(214d) Role of Ion Channels in Shear Stress Sensing in Vascular Endothelium | AIChE

(214d) Role of Ion Channels in Shear Stress Sensing in Vascular Endothelium


Barakat, A. I. - Presenter, University of California, Davis

The pathological complications of atherosclerosis, namely heart attacks and strokes, are the leading cause of mortality in the Western world. Early atherosclerotic lesions develop preferentially in regions where the arterial wall is exposed to low and/or oscillatory fluid mechanical shear stress. Although the biological basis of this correlation remains unknown, dysfunction of vascular endothelial cells (ECs) is thought to be centrally involved. In response to shear stress, ECs exhibit humoral, metabolic, and structural responses; however, the specific nature of the response depends on the type of applied shear stress. While relatively high levels of steady shear stress lead to an anti-inflammatory, anti-adhesive, and hence atheroprotective EC phenotype, low and oscillatory shear stress result in a cellular profile that is pro-inflammatory and atherogenic. Although research over the past two decades has greatly enhanced our understanding of the EC signaling pathways induced by shear stress, the early events involved in shear stress sensing remain incompletely understood and the mechanisms by which ECs discriminate among different types of flow remain unknown.

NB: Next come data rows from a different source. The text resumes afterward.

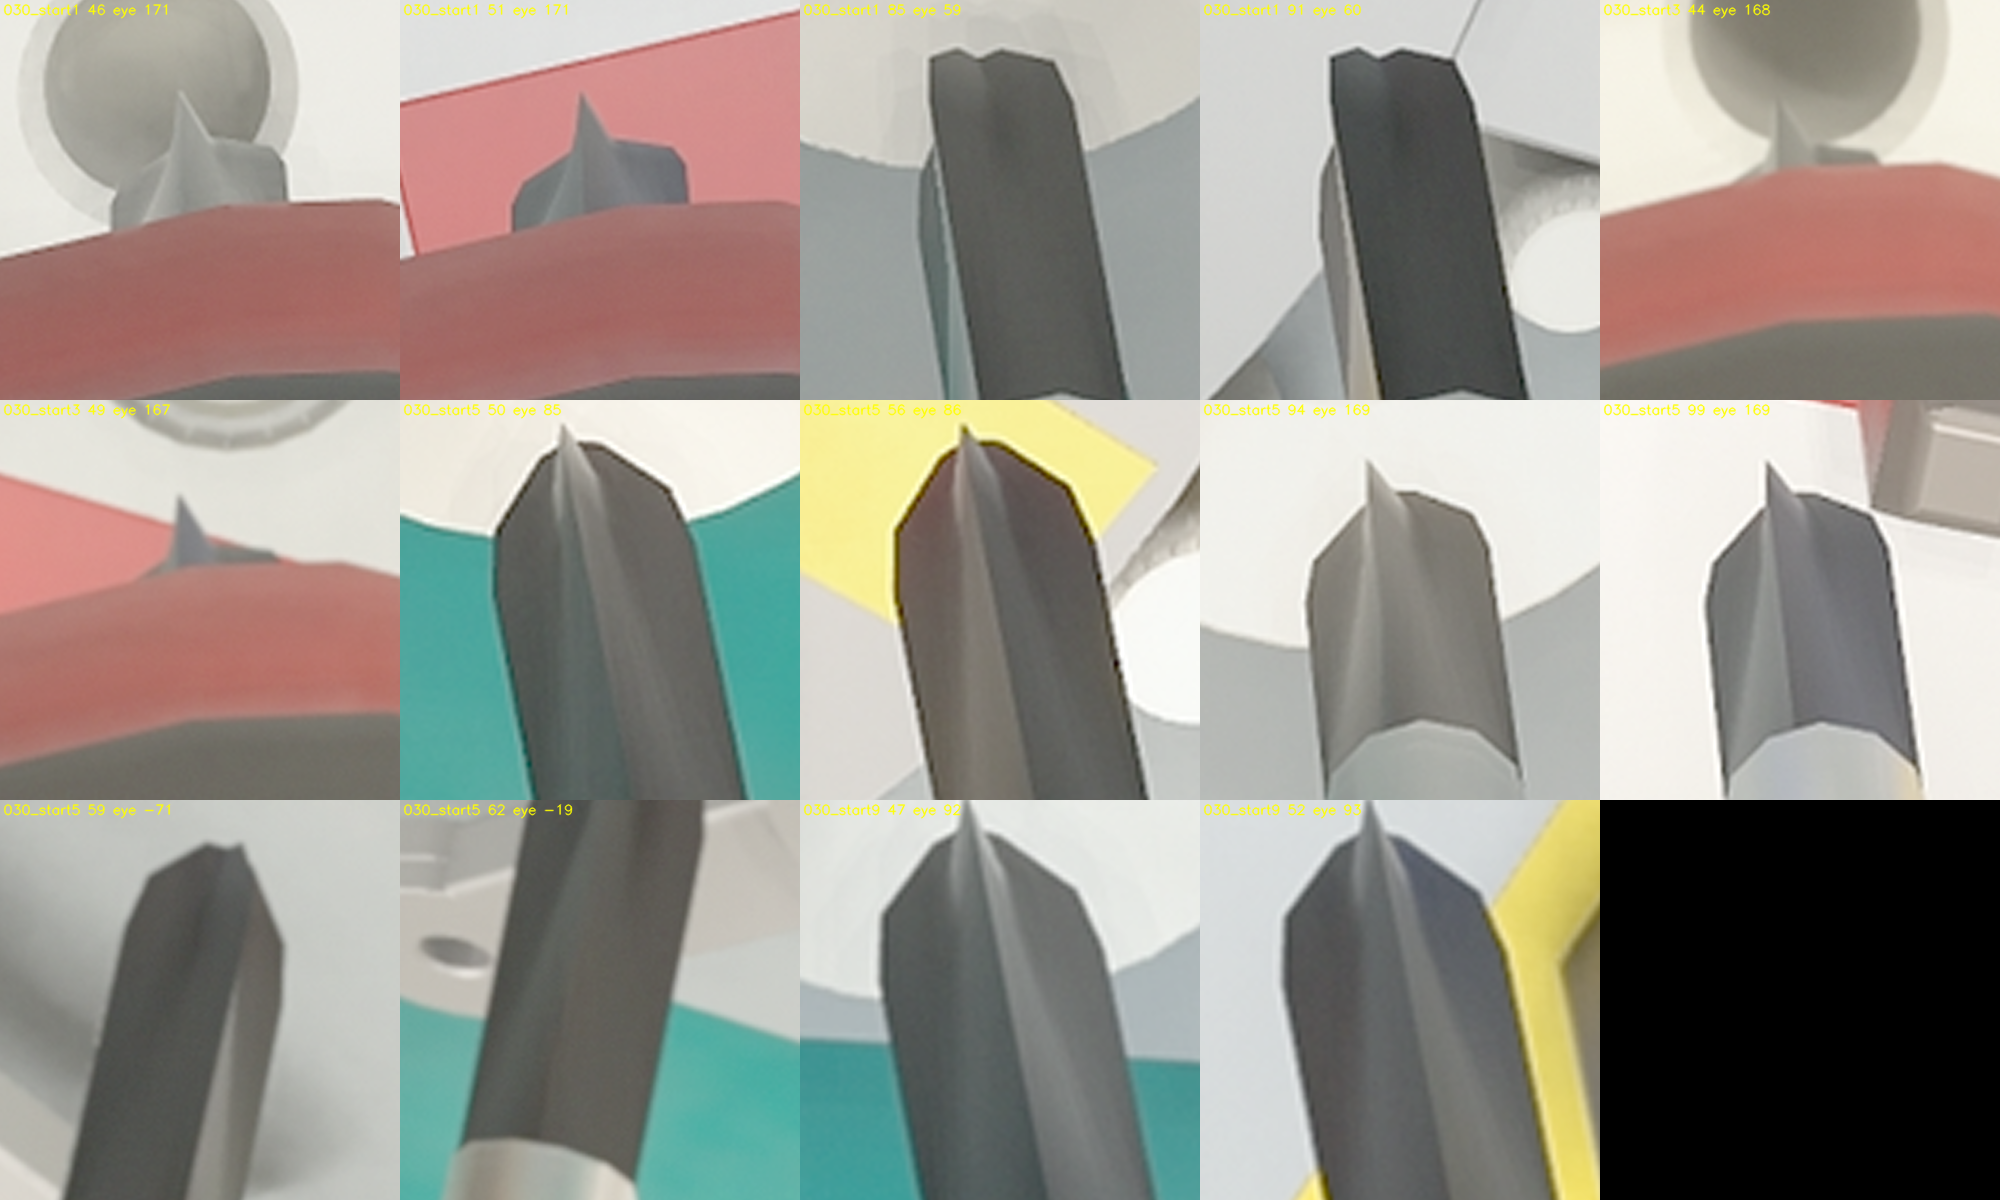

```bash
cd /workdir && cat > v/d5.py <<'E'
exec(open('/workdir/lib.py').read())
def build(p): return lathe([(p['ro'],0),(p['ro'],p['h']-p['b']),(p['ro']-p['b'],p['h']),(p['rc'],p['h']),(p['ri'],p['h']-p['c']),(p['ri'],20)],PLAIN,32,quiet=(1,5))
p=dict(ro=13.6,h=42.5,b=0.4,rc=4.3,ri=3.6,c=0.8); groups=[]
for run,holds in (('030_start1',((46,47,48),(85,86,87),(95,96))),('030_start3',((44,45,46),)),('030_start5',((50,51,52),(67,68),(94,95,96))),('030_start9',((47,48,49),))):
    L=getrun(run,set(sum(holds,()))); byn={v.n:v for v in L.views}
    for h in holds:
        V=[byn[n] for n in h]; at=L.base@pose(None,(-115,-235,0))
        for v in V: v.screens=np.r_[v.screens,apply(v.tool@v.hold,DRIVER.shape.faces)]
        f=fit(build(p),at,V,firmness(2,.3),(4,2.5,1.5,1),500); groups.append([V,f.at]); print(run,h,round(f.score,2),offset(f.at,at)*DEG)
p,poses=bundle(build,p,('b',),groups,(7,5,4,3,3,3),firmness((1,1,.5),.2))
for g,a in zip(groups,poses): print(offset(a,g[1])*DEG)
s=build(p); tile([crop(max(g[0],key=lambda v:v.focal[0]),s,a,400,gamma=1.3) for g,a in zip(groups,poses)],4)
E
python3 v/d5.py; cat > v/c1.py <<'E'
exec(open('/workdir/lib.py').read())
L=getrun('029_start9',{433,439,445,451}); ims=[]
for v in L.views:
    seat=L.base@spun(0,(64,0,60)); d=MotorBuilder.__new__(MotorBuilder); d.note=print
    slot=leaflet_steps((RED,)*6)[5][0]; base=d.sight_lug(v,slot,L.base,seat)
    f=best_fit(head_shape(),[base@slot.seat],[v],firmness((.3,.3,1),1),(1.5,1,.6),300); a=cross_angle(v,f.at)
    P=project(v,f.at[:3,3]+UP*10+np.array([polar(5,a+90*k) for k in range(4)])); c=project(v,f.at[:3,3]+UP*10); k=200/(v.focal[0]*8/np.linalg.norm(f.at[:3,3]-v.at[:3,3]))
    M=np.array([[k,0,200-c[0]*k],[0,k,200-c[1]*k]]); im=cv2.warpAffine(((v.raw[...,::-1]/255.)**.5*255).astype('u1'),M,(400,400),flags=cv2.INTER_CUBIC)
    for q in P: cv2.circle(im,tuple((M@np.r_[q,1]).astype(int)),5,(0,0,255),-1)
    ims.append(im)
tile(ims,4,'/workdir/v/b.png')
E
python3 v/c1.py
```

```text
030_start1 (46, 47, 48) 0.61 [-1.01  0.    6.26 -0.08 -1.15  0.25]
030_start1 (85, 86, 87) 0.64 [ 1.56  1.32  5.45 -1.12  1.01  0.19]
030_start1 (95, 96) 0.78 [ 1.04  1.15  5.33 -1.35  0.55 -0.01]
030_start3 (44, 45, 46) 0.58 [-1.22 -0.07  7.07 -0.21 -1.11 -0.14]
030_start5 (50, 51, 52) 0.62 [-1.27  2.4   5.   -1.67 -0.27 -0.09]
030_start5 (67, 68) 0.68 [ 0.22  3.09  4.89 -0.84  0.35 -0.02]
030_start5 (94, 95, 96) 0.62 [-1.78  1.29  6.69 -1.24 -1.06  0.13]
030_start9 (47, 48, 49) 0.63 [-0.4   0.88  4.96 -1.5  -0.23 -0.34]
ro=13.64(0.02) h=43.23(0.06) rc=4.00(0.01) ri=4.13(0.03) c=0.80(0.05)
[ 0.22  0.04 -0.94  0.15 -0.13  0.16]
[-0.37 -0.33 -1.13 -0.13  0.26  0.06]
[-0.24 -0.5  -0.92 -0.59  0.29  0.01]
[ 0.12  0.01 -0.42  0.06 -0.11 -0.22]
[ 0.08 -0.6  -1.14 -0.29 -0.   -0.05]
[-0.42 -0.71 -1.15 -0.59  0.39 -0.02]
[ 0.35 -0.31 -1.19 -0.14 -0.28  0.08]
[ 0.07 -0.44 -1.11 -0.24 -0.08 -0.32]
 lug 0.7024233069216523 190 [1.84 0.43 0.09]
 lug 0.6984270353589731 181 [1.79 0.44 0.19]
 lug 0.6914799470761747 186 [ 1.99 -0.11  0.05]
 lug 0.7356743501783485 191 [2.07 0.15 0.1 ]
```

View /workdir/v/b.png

Activation of flow-sensitive ion channels is among the most rapid flow responses in ECs; therefore, these channels have been proposed as candidate flow sensors. Sudden exposure of ECs to shear stress immediately activates inward-rectifying K+ channels, leading to cell membrane hyperpolarization. Simultaneously, flow stimulates outward-rectifying Cl- channels whose activation antagonizes the K+ channel-mediated hyperpolarization and leads to membrane depolarization. In support of the proposed role of flow-activated ion channels as shear stress sensors, agents that block activation of these channels greatly attenuate or entirely abolish a number of downstream responses to shear stress in ECs including flow-mediated changes in gene expression and protein synthesis as well as shear stress-induced phosphorylation of the serine-threonine kinase Akt.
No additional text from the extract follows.